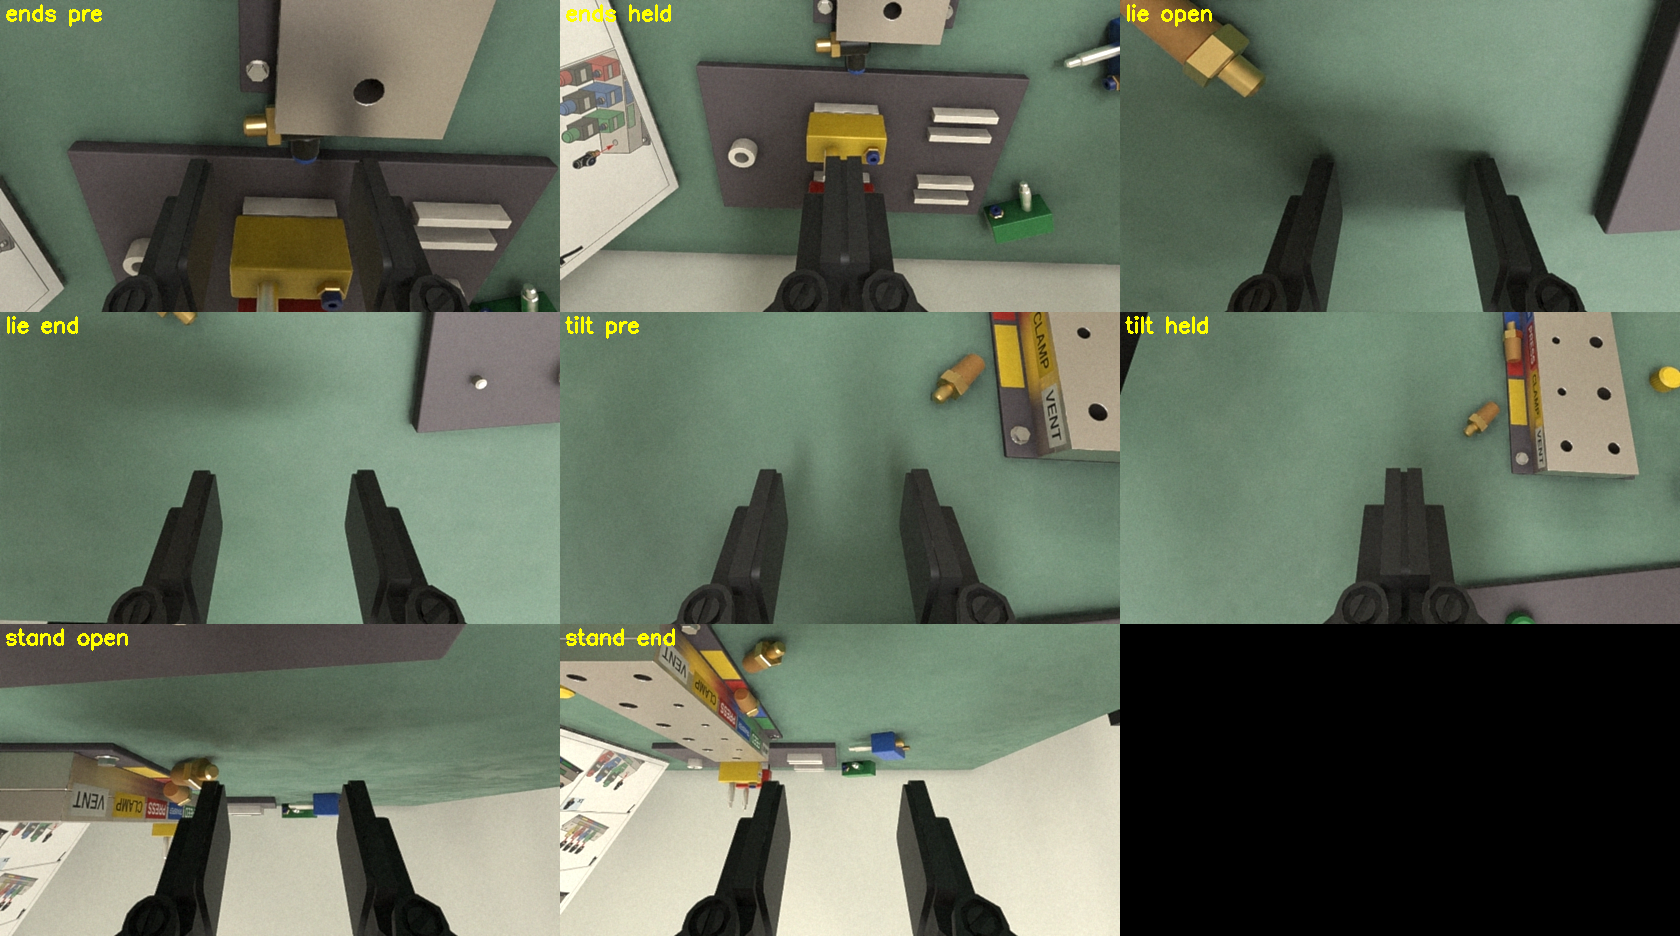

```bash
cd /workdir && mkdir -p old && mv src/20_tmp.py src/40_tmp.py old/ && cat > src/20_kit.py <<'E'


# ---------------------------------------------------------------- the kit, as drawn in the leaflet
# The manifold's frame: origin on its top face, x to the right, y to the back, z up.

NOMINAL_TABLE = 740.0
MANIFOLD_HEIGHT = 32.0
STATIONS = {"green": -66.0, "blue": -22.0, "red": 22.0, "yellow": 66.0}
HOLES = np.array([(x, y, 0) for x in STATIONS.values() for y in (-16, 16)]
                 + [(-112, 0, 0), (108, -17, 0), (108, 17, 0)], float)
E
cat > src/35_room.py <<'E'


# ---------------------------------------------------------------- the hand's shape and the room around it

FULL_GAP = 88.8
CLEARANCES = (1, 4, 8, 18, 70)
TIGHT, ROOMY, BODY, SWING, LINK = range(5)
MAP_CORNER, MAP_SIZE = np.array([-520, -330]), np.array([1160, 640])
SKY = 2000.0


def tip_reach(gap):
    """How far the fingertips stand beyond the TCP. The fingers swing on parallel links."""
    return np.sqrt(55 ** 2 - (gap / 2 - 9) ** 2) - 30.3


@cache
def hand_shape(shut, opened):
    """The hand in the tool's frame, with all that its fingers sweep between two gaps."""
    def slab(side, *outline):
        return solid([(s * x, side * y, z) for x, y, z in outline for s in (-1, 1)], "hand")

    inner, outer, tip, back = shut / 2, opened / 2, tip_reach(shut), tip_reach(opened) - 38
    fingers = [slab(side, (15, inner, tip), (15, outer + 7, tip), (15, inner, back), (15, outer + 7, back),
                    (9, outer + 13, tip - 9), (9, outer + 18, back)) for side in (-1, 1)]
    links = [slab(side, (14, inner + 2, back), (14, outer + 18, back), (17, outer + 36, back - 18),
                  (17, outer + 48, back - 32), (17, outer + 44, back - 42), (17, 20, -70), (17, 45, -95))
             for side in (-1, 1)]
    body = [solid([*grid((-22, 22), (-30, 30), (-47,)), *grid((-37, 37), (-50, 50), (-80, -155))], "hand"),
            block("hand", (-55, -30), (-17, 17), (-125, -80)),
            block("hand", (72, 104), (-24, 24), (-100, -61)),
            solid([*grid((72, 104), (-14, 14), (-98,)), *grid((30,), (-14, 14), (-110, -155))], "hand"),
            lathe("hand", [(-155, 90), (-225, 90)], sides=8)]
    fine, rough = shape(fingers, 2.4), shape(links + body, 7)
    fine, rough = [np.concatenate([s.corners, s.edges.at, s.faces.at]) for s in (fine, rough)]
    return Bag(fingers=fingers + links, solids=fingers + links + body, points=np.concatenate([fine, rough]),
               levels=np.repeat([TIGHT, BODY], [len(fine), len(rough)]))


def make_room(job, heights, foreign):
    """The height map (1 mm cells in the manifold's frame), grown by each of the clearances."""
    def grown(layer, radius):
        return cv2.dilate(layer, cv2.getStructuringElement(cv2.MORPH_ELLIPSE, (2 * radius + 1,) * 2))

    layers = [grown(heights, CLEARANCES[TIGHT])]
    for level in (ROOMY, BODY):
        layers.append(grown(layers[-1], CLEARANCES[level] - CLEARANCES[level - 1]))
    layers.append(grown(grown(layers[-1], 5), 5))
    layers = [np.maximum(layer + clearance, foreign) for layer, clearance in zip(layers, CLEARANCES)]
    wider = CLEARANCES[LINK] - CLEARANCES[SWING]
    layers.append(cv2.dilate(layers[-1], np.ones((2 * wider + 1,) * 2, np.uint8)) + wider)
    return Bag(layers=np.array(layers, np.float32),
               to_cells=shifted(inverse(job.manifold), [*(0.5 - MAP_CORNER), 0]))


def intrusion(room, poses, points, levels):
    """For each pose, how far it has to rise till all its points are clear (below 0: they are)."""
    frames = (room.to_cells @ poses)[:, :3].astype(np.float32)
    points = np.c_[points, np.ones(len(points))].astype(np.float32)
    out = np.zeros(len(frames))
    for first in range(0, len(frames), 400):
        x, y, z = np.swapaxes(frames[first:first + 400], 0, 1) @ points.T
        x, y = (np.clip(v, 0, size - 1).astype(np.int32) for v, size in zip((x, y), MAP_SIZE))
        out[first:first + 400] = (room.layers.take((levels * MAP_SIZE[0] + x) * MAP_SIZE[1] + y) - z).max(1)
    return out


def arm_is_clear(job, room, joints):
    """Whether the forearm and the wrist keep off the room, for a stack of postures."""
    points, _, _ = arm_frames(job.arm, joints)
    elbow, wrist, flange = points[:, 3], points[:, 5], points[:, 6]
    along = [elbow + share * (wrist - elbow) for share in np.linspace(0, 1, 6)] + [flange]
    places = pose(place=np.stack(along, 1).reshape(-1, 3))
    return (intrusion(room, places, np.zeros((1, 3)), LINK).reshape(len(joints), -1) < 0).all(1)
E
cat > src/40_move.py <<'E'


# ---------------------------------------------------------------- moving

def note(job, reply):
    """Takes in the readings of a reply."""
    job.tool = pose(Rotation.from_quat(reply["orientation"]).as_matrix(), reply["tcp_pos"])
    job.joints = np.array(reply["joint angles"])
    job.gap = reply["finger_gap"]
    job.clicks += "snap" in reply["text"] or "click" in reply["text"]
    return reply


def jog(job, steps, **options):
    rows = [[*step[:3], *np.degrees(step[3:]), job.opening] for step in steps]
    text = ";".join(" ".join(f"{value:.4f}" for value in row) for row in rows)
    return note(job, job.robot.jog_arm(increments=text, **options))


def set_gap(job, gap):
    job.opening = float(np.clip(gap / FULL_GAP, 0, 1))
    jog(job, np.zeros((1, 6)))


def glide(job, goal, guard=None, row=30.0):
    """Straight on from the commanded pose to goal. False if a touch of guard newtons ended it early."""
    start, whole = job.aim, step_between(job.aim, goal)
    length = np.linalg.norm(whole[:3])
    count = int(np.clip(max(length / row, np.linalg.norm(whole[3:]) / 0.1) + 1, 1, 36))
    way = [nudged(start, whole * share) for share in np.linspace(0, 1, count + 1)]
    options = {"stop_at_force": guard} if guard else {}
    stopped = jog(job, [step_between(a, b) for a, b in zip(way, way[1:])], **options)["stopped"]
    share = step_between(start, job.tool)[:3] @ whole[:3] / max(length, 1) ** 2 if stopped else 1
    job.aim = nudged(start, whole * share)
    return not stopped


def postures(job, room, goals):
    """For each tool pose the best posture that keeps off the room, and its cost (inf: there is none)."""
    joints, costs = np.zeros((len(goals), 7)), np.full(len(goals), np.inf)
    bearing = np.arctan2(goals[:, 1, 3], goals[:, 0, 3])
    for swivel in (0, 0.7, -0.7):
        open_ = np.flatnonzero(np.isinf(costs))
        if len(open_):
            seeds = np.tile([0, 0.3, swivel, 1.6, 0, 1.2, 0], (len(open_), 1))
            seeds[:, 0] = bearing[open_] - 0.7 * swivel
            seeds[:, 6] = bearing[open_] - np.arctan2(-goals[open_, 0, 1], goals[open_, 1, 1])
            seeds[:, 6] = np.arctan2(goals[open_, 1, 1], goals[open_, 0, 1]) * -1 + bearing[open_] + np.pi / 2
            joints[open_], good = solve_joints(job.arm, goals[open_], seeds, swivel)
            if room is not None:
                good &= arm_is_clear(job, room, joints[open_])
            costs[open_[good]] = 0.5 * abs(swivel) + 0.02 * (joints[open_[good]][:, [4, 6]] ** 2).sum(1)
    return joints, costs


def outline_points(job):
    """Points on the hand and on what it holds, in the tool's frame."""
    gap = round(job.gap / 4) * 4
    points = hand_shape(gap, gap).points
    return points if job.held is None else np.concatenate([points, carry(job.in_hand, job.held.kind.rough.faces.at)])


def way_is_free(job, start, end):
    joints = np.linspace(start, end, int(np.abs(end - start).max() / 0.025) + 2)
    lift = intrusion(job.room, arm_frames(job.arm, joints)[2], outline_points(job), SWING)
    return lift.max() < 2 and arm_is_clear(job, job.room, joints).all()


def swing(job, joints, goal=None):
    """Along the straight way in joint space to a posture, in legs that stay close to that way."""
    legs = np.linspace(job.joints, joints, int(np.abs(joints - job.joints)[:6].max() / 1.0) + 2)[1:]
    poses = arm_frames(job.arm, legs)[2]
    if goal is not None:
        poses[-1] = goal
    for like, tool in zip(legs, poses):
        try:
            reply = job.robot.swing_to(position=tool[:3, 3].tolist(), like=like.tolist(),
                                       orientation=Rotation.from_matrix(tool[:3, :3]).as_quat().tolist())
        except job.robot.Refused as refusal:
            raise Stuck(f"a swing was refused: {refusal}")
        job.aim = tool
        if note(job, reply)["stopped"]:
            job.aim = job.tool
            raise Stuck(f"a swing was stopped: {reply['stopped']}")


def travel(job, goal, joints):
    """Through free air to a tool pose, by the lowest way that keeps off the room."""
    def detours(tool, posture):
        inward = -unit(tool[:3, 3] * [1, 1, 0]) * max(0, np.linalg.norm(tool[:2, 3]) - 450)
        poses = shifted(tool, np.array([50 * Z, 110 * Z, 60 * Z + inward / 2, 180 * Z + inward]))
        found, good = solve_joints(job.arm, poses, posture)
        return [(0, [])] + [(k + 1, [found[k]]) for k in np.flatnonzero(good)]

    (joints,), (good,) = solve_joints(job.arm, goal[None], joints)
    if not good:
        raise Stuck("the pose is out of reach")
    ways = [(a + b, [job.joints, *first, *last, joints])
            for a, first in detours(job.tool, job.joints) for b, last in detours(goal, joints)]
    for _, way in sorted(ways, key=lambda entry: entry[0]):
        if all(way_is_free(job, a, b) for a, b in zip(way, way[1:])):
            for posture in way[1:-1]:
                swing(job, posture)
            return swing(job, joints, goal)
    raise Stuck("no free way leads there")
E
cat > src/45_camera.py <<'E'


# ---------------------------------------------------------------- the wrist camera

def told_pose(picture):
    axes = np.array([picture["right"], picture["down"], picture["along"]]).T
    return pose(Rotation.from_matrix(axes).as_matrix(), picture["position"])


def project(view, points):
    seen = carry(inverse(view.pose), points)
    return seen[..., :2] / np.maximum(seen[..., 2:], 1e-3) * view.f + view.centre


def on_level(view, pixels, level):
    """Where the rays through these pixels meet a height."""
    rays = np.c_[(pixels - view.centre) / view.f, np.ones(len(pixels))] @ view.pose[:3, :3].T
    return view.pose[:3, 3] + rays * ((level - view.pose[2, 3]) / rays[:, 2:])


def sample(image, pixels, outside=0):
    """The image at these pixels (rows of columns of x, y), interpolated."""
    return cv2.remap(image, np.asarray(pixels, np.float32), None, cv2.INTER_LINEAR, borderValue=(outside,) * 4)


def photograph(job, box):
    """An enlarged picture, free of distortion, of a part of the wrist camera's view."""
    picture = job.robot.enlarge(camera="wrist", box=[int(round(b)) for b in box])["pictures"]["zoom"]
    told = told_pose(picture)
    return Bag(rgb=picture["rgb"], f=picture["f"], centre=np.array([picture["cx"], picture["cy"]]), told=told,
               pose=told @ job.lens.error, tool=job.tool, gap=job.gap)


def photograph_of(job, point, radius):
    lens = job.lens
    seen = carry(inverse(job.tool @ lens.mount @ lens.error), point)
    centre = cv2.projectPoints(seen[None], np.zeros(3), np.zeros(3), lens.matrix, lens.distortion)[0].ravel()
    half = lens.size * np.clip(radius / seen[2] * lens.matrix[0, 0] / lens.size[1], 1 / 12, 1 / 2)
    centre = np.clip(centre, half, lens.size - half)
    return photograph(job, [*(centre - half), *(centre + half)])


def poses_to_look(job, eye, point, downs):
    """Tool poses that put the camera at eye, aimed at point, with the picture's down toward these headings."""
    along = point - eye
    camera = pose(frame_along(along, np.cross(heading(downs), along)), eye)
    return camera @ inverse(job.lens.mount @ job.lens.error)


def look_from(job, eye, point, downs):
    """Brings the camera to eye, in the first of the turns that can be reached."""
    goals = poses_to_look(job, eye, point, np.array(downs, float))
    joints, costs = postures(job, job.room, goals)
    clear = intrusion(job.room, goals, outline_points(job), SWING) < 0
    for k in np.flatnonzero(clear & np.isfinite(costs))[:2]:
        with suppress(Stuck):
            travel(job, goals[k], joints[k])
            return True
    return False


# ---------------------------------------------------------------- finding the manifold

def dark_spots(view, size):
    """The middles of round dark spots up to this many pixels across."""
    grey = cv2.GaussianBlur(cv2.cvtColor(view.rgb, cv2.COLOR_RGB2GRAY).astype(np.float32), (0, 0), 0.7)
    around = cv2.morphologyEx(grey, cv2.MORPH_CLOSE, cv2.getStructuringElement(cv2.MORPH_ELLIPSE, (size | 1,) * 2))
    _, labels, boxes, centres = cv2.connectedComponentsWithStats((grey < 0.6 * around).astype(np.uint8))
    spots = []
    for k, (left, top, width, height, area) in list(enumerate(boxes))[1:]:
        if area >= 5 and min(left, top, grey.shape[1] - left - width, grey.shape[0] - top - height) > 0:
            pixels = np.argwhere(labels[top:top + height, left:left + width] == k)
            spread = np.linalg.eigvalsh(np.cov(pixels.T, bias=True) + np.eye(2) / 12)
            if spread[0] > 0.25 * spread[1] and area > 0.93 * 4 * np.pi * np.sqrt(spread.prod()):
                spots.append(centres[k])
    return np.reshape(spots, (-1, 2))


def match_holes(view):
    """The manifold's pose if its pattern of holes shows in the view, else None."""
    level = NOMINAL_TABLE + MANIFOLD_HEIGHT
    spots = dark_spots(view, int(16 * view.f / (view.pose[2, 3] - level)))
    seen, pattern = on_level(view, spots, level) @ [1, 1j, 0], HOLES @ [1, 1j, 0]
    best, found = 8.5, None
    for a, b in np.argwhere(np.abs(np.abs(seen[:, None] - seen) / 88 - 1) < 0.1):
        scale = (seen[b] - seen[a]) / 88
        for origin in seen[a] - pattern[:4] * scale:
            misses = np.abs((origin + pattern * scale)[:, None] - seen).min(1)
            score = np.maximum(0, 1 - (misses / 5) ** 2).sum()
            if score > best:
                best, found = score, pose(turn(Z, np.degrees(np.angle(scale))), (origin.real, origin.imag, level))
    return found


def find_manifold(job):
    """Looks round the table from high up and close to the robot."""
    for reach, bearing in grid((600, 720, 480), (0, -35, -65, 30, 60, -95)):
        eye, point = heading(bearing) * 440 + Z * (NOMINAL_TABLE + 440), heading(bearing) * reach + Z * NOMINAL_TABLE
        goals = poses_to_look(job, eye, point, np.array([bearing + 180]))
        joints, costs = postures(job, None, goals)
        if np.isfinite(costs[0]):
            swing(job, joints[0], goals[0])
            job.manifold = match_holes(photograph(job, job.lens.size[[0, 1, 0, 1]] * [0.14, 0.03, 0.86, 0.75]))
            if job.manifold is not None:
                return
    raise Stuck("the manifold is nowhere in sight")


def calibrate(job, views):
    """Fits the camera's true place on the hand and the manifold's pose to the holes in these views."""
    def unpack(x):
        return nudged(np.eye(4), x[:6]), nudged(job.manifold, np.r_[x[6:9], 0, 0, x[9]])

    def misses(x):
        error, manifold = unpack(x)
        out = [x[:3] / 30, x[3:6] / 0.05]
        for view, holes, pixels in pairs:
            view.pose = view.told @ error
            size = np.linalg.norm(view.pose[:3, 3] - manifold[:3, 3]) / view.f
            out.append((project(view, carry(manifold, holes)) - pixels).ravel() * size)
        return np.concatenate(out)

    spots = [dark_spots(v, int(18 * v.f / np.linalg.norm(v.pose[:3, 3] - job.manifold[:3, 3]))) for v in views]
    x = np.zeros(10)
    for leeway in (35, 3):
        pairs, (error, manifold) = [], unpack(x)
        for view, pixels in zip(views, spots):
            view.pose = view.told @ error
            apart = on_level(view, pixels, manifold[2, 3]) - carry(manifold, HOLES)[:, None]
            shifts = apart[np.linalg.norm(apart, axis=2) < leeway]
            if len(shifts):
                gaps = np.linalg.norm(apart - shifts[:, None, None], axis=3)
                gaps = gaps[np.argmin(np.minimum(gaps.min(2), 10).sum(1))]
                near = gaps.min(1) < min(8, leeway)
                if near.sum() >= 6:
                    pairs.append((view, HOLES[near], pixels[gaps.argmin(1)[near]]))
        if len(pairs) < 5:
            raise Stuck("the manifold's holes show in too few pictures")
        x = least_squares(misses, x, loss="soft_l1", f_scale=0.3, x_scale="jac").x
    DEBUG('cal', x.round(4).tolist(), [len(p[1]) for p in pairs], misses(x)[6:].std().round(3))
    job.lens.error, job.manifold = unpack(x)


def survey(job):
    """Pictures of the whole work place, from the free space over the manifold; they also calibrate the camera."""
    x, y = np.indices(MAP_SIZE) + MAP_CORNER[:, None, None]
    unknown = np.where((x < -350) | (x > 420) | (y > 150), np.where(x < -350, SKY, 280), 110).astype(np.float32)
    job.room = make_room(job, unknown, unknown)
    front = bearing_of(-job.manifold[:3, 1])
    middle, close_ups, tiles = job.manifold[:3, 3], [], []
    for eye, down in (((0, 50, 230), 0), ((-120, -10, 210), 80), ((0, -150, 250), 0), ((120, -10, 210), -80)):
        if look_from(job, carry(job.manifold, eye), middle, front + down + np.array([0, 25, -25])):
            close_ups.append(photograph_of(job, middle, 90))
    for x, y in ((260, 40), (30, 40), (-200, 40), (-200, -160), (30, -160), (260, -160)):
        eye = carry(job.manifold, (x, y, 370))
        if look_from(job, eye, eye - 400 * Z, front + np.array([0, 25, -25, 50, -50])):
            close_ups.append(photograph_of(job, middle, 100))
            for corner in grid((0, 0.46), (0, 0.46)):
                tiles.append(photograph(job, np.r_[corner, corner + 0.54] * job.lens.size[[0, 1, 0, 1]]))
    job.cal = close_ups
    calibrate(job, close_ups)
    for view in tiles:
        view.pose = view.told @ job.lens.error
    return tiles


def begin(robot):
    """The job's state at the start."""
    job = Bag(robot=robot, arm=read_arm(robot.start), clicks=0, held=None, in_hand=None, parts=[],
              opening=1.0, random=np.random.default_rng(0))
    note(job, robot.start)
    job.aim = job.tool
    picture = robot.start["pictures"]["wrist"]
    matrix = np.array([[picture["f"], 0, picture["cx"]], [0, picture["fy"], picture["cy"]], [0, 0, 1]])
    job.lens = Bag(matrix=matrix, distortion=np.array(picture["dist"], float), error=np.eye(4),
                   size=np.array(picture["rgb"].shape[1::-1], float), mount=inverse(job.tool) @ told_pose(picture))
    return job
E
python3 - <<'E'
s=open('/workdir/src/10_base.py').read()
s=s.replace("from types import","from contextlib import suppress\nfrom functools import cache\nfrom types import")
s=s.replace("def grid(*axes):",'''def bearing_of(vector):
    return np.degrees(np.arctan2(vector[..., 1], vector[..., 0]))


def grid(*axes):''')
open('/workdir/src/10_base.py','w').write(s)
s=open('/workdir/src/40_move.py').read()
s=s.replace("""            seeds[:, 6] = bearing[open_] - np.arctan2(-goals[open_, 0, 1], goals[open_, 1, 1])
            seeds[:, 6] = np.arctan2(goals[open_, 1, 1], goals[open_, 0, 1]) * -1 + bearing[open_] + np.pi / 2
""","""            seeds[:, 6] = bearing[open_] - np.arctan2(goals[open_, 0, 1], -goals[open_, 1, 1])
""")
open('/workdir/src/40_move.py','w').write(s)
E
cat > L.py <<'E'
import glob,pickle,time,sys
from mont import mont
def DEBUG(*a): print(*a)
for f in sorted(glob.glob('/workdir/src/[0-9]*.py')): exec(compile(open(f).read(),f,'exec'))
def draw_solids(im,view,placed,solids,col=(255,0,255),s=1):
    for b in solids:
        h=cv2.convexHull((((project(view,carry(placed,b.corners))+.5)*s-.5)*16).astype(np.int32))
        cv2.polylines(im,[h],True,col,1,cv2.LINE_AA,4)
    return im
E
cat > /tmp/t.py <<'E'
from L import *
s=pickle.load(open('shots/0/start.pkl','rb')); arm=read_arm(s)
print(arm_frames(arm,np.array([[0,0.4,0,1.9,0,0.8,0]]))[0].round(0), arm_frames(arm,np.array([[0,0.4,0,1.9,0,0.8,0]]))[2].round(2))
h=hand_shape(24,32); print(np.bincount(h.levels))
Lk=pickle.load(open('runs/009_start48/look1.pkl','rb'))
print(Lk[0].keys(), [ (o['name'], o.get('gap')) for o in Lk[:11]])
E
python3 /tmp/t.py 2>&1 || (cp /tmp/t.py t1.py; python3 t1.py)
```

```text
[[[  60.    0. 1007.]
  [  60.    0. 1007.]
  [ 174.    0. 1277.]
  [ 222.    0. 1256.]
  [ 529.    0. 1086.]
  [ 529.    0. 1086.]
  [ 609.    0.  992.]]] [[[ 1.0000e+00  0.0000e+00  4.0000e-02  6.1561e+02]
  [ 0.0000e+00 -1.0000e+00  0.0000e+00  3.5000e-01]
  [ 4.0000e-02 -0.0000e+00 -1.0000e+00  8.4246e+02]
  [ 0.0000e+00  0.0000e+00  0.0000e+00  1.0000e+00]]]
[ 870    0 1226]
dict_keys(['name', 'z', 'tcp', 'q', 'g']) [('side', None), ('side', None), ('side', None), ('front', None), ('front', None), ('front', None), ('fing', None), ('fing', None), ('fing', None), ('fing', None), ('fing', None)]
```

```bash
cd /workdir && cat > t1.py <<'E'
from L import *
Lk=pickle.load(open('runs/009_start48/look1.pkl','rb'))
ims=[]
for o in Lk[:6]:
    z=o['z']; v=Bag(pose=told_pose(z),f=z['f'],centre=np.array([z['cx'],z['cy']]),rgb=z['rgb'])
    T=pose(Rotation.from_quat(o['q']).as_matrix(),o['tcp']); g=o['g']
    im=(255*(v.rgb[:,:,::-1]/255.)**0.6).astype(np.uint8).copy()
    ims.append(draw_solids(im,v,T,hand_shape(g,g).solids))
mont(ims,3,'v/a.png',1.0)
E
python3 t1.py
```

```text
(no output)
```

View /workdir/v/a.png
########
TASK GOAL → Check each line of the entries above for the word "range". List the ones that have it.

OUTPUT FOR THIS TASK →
TIGHT, ROOMY, BODY, SWING, LINK = range(5)
    for first in range(0, len(frames), 400):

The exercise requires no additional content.